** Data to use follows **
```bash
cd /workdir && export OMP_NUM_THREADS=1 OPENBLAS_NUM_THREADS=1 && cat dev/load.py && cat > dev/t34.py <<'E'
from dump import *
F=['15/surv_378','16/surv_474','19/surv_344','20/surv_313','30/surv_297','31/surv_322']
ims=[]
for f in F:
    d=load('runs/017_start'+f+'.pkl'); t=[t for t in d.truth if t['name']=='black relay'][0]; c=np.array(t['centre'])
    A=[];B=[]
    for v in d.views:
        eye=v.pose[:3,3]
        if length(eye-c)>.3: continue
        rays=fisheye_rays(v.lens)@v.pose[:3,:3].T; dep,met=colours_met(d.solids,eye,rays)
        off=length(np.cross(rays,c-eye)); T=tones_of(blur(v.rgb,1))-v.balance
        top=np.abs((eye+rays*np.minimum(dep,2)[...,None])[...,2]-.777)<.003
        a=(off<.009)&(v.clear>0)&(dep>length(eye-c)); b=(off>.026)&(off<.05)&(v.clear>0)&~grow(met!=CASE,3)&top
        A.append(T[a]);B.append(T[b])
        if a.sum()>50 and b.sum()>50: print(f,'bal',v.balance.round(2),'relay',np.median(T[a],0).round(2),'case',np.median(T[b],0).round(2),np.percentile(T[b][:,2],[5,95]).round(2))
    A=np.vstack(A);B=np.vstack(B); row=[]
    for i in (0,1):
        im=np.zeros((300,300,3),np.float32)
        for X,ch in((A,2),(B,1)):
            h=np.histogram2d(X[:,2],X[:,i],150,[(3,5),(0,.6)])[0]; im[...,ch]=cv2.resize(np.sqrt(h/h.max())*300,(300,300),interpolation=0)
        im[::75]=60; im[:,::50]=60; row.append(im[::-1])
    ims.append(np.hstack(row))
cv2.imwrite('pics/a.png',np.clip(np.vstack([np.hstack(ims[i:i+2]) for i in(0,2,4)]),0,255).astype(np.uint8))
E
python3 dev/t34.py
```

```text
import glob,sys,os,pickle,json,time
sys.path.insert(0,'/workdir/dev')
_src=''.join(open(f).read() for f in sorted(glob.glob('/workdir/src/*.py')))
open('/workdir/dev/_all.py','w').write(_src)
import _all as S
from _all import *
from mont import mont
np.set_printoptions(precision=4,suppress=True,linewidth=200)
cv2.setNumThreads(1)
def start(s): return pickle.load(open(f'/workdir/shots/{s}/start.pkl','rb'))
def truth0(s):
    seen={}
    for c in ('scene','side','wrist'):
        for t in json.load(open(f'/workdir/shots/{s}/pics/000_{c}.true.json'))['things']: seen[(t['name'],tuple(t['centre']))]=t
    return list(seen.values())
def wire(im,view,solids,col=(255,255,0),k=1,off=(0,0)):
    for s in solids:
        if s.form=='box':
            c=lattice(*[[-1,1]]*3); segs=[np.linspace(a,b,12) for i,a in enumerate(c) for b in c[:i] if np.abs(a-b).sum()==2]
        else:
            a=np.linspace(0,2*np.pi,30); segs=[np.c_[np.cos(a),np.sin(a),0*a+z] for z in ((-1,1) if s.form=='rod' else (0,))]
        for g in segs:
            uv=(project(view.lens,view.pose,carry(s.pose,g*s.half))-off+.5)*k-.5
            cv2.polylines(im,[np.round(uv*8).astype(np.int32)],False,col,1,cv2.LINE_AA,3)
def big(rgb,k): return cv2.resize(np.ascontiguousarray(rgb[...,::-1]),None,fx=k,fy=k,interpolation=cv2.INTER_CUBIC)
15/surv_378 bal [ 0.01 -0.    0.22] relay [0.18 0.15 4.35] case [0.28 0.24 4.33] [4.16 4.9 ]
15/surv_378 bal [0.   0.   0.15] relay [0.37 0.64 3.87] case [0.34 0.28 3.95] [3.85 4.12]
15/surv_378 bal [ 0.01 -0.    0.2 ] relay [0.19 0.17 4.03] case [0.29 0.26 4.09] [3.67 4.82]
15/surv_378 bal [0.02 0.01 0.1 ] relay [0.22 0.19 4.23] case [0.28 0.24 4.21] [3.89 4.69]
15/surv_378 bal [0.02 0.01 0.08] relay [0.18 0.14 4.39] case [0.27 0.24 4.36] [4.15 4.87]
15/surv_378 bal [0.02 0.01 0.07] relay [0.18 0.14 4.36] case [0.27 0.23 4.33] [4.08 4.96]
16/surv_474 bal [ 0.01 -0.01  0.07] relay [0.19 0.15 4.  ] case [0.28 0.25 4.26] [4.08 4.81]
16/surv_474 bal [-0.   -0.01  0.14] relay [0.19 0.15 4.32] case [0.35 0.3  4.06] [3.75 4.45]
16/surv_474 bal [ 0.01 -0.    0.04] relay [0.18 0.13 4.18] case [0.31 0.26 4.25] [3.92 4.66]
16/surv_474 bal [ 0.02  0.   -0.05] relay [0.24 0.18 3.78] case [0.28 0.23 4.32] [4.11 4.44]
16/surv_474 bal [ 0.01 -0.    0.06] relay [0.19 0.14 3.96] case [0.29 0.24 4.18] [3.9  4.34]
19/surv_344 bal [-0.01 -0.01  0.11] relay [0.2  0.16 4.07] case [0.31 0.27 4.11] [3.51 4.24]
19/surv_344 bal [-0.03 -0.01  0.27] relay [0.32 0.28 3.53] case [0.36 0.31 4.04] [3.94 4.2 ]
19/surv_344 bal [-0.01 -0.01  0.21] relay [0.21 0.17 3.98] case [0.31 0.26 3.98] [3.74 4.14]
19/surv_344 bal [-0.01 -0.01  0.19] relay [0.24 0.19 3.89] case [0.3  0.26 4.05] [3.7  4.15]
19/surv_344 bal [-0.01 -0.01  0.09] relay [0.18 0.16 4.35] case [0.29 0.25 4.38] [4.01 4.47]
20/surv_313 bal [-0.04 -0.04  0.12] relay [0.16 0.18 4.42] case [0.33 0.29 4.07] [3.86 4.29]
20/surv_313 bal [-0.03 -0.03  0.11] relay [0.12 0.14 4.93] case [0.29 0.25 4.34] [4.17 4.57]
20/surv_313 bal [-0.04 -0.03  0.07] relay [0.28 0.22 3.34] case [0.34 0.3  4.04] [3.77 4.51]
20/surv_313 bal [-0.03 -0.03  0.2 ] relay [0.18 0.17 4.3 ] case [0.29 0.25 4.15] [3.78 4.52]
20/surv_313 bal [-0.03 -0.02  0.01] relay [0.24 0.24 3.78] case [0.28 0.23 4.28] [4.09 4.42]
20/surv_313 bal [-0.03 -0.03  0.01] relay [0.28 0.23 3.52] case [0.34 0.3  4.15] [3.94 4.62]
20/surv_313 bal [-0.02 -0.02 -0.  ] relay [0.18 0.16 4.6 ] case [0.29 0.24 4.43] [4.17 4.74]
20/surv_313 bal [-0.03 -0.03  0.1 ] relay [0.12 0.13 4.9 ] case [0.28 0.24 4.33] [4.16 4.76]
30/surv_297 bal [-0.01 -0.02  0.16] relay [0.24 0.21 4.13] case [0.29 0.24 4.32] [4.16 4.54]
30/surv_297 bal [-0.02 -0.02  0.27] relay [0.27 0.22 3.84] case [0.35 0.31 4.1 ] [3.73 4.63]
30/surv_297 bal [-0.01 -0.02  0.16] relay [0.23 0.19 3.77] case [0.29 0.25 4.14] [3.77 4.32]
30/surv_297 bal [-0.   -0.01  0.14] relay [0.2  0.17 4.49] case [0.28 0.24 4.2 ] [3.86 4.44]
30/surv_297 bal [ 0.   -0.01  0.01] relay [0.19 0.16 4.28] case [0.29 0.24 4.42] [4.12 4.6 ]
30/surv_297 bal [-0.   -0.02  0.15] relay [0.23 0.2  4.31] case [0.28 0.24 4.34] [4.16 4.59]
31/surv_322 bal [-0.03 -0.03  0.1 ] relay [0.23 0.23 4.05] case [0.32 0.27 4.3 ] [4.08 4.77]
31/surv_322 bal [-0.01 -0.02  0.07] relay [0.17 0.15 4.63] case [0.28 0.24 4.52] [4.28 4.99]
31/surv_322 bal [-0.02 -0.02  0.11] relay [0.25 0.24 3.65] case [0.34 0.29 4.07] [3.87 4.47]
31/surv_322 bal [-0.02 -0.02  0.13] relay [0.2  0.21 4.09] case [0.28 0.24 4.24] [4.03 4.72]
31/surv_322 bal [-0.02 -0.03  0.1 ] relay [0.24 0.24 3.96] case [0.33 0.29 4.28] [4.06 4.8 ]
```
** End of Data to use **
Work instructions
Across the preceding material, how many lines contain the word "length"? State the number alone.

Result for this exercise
3